FDR, on the other hand, is very clear-cut. He committed crimes against innocent US citizens on a scale that would make GWB swoon.

"in the paleolibertarian worldview."

I'm not familiar with your neologism, here. What do you define as a "paleolibertarian"?

-jcr

By John C. Randolph (not verified) on 11 Oct 2007 #permalink

colugo, "a favorable view of what they tend to characterize as the anti-imperialist resistance aspects of militant Islamists. Of course this does not constitute an endorsement of the theology of these groups."

That is not the case of Israel's supporters, overwhelmingly endorse its theology. In Germany during Israel's invasion of Lebanon, Bush said the Israel had "the right to defend itself". Congress voted a resolution saying that it supported Israel's "right to defend itself". Ole John Bolton said Israel acted in "self-defense". It is always the same mantra. They don't even try to make an argument anymore. It is understood that Israel is always right.

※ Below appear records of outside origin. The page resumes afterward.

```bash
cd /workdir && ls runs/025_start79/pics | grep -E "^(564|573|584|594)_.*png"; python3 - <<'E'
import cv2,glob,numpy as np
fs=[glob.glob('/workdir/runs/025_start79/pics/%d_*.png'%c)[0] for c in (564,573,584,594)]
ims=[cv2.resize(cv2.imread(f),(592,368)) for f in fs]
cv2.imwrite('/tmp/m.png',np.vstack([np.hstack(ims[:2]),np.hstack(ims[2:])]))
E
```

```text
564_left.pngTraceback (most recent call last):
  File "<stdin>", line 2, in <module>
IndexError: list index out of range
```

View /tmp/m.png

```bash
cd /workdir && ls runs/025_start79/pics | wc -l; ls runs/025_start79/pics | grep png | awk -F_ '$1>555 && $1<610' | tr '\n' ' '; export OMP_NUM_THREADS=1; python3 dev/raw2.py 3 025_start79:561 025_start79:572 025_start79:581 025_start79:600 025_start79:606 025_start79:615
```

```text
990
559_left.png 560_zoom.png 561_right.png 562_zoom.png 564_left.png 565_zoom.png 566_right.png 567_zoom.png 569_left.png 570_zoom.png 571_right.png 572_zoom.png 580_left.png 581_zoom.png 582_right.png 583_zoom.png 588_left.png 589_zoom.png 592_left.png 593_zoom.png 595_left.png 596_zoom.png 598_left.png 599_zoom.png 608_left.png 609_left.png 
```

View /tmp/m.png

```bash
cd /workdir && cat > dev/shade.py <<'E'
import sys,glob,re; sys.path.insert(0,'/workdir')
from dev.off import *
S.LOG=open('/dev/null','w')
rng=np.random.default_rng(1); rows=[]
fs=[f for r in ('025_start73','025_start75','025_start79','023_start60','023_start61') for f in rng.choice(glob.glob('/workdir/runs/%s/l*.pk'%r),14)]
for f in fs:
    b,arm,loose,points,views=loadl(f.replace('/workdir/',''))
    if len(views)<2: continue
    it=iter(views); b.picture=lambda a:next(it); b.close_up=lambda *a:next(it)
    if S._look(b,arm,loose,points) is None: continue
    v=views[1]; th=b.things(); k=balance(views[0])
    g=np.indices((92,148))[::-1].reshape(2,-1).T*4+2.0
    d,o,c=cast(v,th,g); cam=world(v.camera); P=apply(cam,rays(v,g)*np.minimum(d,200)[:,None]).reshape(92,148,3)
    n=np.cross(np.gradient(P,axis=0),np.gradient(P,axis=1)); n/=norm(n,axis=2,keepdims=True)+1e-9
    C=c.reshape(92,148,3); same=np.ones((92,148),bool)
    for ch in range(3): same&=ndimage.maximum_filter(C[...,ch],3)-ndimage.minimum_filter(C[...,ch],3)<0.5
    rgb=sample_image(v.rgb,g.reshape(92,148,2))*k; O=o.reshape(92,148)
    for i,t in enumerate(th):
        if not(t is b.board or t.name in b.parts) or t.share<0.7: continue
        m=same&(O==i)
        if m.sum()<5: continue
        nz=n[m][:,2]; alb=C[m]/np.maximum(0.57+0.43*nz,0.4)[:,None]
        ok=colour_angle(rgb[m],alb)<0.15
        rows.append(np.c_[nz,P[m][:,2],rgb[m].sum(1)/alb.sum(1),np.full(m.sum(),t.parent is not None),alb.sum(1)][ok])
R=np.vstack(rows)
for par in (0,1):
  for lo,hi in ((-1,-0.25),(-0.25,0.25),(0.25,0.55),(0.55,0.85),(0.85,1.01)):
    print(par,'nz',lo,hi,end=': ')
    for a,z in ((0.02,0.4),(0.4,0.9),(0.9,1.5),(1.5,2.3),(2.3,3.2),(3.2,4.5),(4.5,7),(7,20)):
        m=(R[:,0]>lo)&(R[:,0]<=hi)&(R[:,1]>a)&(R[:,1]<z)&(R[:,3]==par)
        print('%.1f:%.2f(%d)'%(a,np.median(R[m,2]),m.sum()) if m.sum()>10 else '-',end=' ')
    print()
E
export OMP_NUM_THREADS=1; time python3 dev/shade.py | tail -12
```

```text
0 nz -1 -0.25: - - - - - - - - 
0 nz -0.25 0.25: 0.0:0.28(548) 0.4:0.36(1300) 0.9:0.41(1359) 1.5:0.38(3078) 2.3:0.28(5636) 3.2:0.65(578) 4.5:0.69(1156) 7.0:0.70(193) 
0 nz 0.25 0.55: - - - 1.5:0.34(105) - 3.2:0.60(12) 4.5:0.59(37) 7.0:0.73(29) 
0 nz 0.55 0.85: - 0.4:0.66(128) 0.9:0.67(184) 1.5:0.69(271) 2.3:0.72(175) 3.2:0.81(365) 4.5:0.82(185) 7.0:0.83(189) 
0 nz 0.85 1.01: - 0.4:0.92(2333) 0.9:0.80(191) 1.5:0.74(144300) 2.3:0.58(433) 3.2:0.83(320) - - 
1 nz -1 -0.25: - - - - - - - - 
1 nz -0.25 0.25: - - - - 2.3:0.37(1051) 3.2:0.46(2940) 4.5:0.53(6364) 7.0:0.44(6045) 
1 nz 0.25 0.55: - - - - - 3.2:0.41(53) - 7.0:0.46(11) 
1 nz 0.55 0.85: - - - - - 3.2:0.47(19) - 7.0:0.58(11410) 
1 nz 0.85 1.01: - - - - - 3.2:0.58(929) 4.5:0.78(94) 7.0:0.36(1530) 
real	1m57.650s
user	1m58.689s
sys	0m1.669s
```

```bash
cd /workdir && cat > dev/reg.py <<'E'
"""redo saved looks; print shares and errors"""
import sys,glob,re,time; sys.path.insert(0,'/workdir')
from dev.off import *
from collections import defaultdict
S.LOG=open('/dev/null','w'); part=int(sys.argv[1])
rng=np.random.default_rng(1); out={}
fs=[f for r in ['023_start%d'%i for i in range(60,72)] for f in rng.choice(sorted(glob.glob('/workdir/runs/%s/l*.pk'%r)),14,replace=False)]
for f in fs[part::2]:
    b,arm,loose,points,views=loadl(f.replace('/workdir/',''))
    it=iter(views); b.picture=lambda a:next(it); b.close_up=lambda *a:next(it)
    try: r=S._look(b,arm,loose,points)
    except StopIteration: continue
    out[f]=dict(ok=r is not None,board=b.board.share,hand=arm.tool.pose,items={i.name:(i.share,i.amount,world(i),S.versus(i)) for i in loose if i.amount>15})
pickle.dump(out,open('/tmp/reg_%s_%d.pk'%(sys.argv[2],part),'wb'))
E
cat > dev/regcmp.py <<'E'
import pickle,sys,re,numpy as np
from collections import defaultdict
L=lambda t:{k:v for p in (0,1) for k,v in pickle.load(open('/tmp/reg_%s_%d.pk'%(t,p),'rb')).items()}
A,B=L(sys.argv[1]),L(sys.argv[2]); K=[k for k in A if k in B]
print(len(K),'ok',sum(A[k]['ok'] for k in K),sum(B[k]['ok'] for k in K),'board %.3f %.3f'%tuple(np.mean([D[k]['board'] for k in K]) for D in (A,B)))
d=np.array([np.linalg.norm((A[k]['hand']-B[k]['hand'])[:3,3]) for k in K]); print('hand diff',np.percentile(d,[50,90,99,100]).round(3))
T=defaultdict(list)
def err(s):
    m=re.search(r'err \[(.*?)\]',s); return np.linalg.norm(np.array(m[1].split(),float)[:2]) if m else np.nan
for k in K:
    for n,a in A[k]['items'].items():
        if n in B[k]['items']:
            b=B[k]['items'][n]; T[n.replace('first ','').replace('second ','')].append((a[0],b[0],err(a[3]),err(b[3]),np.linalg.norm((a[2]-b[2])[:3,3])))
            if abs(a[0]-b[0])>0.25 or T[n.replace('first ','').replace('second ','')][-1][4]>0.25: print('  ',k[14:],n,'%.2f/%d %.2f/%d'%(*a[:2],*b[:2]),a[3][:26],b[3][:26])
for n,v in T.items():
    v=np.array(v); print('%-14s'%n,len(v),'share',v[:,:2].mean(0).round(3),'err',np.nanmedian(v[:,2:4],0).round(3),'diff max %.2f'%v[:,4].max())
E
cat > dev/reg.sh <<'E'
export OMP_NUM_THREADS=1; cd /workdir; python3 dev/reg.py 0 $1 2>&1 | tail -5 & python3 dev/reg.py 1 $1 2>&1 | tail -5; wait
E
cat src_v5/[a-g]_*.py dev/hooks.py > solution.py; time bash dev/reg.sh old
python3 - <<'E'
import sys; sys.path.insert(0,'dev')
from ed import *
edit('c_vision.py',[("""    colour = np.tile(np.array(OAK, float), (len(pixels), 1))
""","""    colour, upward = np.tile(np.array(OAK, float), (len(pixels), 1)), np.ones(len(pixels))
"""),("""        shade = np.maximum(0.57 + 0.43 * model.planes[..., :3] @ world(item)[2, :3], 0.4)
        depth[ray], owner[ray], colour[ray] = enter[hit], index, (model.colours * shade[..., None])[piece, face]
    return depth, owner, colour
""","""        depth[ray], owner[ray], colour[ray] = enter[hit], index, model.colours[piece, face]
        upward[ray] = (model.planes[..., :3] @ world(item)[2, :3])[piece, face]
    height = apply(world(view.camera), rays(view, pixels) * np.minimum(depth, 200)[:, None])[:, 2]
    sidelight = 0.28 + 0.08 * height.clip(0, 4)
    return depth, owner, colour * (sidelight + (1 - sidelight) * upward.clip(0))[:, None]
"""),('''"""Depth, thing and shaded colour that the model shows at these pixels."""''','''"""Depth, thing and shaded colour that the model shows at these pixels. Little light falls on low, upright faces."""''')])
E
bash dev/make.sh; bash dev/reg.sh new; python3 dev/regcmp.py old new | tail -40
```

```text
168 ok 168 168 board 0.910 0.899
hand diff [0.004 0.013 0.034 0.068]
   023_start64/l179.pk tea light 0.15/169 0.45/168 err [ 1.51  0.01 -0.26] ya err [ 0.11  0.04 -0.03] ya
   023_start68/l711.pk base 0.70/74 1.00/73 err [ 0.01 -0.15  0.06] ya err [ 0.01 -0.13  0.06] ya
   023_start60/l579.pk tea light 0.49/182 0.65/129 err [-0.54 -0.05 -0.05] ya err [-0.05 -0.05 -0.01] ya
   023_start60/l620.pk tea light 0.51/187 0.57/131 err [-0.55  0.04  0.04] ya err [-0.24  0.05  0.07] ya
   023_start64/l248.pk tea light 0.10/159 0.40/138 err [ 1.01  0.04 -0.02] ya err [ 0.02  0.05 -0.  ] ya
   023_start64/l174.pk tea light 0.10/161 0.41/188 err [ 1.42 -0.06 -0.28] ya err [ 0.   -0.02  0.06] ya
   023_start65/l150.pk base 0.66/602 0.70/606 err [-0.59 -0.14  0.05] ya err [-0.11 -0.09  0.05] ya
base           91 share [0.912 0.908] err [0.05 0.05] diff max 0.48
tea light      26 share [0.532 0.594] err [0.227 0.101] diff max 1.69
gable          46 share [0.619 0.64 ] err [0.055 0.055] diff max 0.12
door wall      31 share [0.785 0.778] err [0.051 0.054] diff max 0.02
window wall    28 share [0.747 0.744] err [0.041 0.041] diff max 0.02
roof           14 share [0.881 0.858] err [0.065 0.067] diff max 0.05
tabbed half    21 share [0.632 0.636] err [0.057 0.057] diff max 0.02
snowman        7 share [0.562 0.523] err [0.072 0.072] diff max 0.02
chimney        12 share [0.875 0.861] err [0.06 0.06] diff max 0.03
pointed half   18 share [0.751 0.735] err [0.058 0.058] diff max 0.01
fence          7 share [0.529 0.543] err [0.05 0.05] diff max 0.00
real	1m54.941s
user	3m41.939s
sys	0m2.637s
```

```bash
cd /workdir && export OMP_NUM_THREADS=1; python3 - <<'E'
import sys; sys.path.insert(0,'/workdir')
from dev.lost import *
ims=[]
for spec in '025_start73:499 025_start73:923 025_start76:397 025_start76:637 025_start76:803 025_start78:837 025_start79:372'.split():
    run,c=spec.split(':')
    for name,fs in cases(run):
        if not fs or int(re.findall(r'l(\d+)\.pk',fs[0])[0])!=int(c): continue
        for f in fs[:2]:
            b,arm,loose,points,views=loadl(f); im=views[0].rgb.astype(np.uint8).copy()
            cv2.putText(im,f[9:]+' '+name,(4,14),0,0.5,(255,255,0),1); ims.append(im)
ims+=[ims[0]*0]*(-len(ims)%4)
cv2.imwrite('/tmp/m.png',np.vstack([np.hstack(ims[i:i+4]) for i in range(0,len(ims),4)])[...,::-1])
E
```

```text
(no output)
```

In addition, towards the end of the invasion, Bush supplied Israel with "precision" bombs and cluster bombs. Direct support for war crimes.

"The Lebanon War of 2006 between Israel and Hezbollah lasted 34 days, and according to veteran war correspondent Scott Anderson, author of Double Blind, was noteworthy for its "sheer senselessness."

http://www.alternet.org/story/63908/

But sheer senselessness has never deterred Bush and congress.

Sally #133:

So far no one has shown me where Jesus calls for Christians to do evil.

Remember your post #86? Response #104?

Hm. Dishonest, forgetful or stupid?

By John Morales (not verified) on 11 Oct 2007 #permalink

#61, #142

Bernarda, about 700 people have been killed in the war against Hisbollah (wich was fought after an one sided Israeli retreat from southern Lebanon, followed by five years of bombardment by Hisbollah rockest without an Israeli reaction), an unaccounted number of them were Hisbilloah combatants. What about traffic deaths in this case? Or the natural risks that come with being a soldier, militiamen or racketeer (to avoid the nasty words Quisling, collaborationist or traitor - Hisbollah supported the Syrian occupation of Lebanon, and is still in Syrian pay)?

More than 2000 people were killed in 9-11, almost all of them innocent civilians. I smell a double standard.

I still find it annoying when other atheists criticize people who publicly condemn islamism; I feel that islamism is a clear and present danger.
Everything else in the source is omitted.